誰都沒有發現在角落的秦嶺慢慢走出去,在門口蹲下身子將自己抱緊,淚水便在他的臉上縱橫。然後秦嶺聽到公公喊了句秦嶺,接著就聽到身後的腳步聲:冬——冬——冬——。傳入耳裏,是那麼的響而清脆。就好象滄然打到那男生身上的拳頭,似乎要把那人的骨頭打散。
他急忙把眼淚擦幹,轉過身,對著秦滄微笑,又仿佛什麼事情都沒有的樣子,但秦滄滿臉的擔心和著急,卻讓他更加的覺得自己對不起他。
秦滄從來沒有哭的記憶,一旦有任何變故或重大的事端臨到頭來,心裏卻寂靜一片,隻聽見肅殺的風聲,而不會起伏動蕩。所以他從不知道,一個人的淚水竟是可以讓周圍的人都染上想要哭的欲望,他心中滿是憐惜,忘了他成了自己弟弟的妃子,忘了他一副不認識自己的模樣。
淚水這天真直接而粗暴的力量再次回複到秦嶺的身體裏麵。
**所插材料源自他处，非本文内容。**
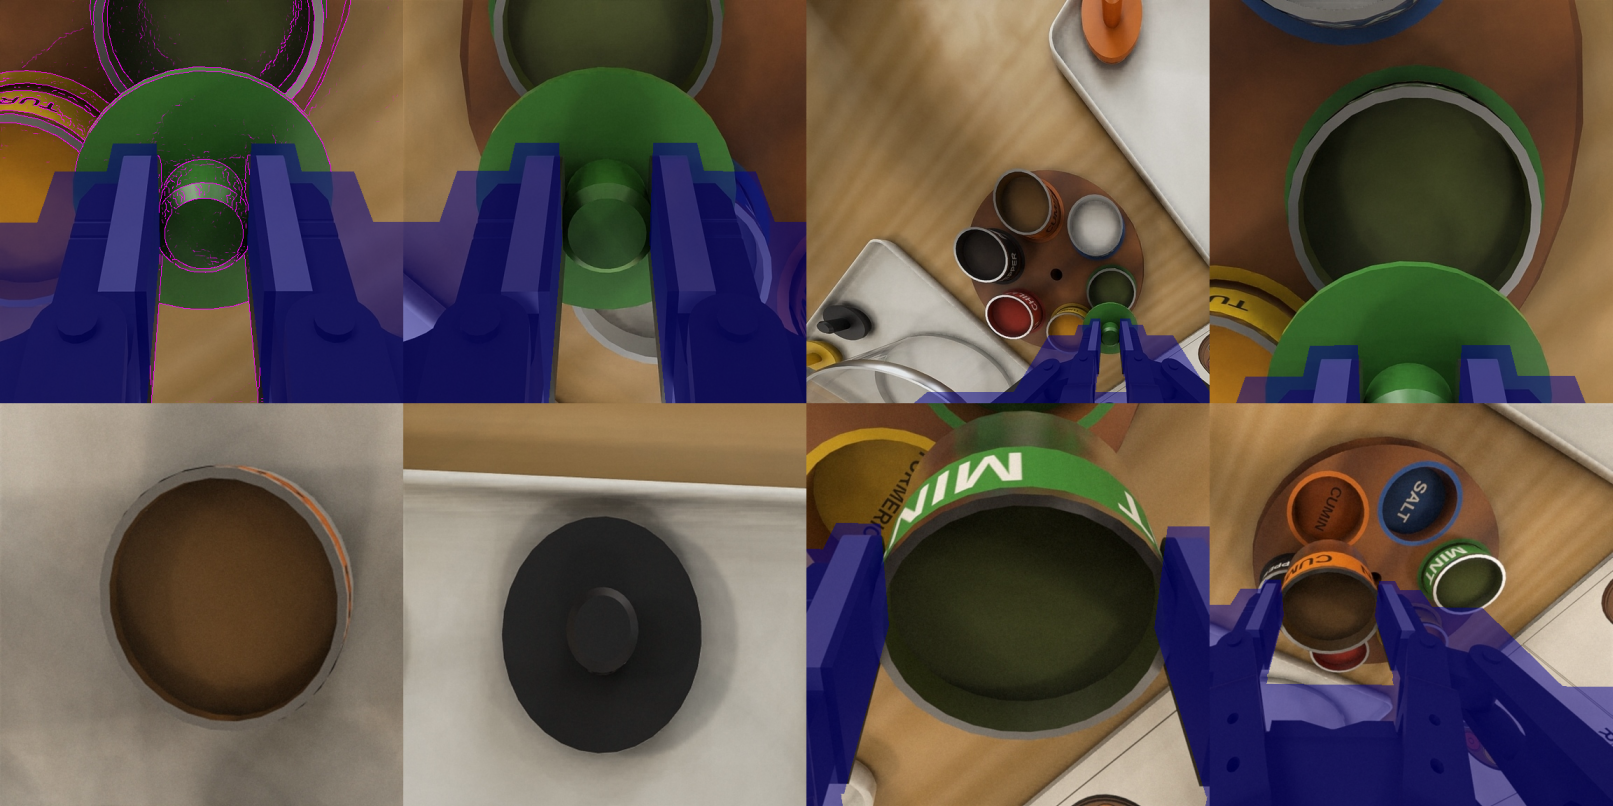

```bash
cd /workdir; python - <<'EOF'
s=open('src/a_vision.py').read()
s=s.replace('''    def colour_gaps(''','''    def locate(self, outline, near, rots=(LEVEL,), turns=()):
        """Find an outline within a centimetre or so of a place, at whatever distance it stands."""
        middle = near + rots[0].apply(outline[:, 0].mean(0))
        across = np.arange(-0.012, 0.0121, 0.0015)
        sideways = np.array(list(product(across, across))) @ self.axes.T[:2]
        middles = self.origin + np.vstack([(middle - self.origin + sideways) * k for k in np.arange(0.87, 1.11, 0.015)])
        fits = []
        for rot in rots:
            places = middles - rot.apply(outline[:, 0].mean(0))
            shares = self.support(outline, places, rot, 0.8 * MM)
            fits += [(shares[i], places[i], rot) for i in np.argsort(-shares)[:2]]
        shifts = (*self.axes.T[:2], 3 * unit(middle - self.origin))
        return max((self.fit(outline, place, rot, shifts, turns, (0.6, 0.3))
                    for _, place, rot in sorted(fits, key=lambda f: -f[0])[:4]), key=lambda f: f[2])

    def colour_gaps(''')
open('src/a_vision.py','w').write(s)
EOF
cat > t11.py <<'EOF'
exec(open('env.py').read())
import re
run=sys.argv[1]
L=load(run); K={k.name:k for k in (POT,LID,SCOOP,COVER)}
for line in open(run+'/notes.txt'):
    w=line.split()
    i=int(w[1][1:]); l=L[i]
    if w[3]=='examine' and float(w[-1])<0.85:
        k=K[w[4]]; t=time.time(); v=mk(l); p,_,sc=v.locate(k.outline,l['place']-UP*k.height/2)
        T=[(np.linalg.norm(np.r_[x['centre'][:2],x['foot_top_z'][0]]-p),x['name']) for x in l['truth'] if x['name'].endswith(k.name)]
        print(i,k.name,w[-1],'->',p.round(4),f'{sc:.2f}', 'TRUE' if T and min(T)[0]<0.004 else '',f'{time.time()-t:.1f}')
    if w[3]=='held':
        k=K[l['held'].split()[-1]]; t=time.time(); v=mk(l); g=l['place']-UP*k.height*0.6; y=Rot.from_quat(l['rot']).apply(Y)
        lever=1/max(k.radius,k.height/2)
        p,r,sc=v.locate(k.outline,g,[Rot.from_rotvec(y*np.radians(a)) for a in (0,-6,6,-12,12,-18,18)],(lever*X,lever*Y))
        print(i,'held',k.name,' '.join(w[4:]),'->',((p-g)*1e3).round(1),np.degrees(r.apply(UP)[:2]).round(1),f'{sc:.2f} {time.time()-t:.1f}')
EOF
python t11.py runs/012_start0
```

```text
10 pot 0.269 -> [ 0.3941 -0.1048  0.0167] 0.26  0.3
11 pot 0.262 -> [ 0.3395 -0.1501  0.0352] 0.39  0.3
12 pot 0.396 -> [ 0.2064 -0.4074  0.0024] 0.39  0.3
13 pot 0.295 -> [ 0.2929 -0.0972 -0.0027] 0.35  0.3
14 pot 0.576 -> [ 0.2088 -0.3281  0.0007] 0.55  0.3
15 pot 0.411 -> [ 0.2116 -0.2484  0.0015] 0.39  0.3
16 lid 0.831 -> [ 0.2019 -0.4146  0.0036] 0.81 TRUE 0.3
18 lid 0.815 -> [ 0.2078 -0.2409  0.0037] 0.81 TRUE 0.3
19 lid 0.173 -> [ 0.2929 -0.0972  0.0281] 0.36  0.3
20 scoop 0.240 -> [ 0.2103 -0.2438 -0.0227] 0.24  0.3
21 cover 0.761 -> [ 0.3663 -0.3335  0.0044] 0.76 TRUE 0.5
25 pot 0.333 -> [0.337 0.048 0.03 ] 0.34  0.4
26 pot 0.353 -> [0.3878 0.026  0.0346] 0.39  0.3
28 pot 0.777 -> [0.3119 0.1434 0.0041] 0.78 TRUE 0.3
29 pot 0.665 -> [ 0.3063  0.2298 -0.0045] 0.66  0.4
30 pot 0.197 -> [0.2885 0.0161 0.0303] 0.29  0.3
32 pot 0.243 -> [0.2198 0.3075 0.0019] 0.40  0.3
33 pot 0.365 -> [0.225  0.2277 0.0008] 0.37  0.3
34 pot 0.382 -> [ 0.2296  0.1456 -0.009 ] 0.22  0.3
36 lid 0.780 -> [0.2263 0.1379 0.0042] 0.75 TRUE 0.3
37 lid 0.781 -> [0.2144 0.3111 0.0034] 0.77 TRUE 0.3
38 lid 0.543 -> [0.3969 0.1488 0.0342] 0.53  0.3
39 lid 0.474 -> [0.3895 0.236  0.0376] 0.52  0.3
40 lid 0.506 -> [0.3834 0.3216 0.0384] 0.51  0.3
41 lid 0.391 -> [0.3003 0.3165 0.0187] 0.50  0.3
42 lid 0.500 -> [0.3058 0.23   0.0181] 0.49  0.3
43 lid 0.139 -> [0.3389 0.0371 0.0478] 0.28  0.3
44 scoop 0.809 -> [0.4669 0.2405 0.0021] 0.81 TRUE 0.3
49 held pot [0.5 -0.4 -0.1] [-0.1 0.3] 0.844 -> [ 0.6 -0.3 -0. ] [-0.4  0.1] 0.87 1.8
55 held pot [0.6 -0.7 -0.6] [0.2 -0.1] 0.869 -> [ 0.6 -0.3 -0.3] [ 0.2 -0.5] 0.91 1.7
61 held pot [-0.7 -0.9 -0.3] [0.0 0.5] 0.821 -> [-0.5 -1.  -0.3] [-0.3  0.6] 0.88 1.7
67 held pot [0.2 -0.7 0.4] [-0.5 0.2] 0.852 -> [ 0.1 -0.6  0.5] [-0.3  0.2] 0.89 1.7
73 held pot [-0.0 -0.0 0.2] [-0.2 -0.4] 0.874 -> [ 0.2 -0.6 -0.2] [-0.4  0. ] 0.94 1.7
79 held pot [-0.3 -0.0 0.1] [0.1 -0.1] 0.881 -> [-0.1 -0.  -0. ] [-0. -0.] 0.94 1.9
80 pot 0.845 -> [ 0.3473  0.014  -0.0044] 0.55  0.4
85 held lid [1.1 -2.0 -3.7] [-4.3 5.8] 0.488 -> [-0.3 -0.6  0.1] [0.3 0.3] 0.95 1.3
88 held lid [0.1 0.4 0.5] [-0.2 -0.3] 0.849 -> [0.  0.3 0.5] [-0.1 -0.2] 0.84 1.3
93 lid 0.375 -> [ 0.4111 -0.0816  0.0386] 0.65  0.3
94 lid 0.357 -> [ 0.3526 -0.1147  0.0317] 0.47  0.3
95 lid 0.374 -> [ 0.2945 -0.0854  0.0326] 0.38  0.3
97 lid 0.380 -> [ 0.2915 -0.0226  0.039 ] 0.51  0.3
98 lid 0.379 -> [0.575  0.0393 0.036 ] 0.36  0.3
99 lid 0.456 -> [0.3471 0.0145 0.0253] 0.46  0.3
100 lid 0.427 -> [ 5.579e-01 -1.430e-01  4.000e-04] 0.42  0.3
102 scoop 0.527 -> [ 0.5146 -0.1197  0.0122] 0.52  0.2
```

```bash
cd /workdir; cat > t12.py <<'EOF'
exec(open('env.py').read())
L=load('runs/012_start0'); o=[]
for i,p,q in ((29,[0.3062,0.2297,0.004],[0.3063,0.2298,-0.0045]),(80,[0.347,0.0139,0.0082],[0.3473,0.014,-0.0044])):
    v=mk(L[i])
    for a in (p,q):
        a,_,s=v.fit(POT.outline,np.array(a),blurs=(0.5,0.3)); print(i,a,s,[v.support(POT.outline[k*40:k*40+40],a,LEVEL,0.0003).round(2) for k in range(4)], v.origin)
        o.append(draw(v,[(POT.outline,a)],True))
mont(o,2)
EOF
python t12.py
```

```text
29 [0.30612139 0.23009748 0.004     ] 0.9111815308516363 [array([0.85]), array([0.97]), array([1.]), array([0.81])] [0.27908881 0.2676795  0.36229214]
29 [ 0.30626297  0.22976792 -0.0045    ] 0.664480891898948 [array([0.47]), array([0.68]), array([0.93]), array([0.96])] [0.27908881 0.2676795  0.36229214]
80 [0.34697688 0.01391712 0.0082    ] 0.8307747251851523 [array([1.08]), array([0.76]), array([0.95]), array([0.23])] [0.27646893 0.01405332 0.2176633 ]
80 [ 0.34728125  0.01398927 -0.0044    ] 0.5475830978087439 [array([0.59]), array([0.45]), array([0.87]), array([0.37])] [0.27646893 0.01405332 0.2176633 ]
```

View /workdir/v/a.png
他抬起臉大力吸氣把眼淚憋回去。然後對著秦滄笑,這個時候他隻能對著秦滄微笑,沒心沒肺的笑。可眼淚還是不聽話的流出來,滑過臉頰,和嘴角的笑容搭配在一起顯得十分怪異。卻讓人更加憐惜起來。
秦滄看著秦嶺,慢慢的靠近,然後將他秦嶺進懷裏。
秦嶺的情緒瞬間被軟化,鼻間是秦滄身上熟悉的味道,秦瀏劍的霸道,秦瀏劍給自己的委屈,秦瀏劍第一次把自己推倒時的疼痛,在這一世受到的不甘和寂寞似乎在這個人的懷抱中就可以化為灰燼。秦嶺安穩的躺在秦滄的懷裏,沒有痛苦和隱忍,緩緩的閉上眼睛,現在的世界隻有肆和滄然,那是他允許自己最後的放縱。
而在門後,公公小心翼翼喚著麵前臉色蒼白的人,皇上?皇上?
秦瀏劍似乎是沒有聽見,瞥了眼門口相擁的兩個人沉默不說話,走到大廳,瀟灑的揮手道:將這兩個不知天高地厚的女人斬了。那兩個女人受到了驚嚇,隻是坐在地上看著麵前威嚴的皇上,連掙紮都好象忘了,讓下人硬生生拉了出去。
而秦瀏劍放在桌上的手,暗暗握緊的拳頭。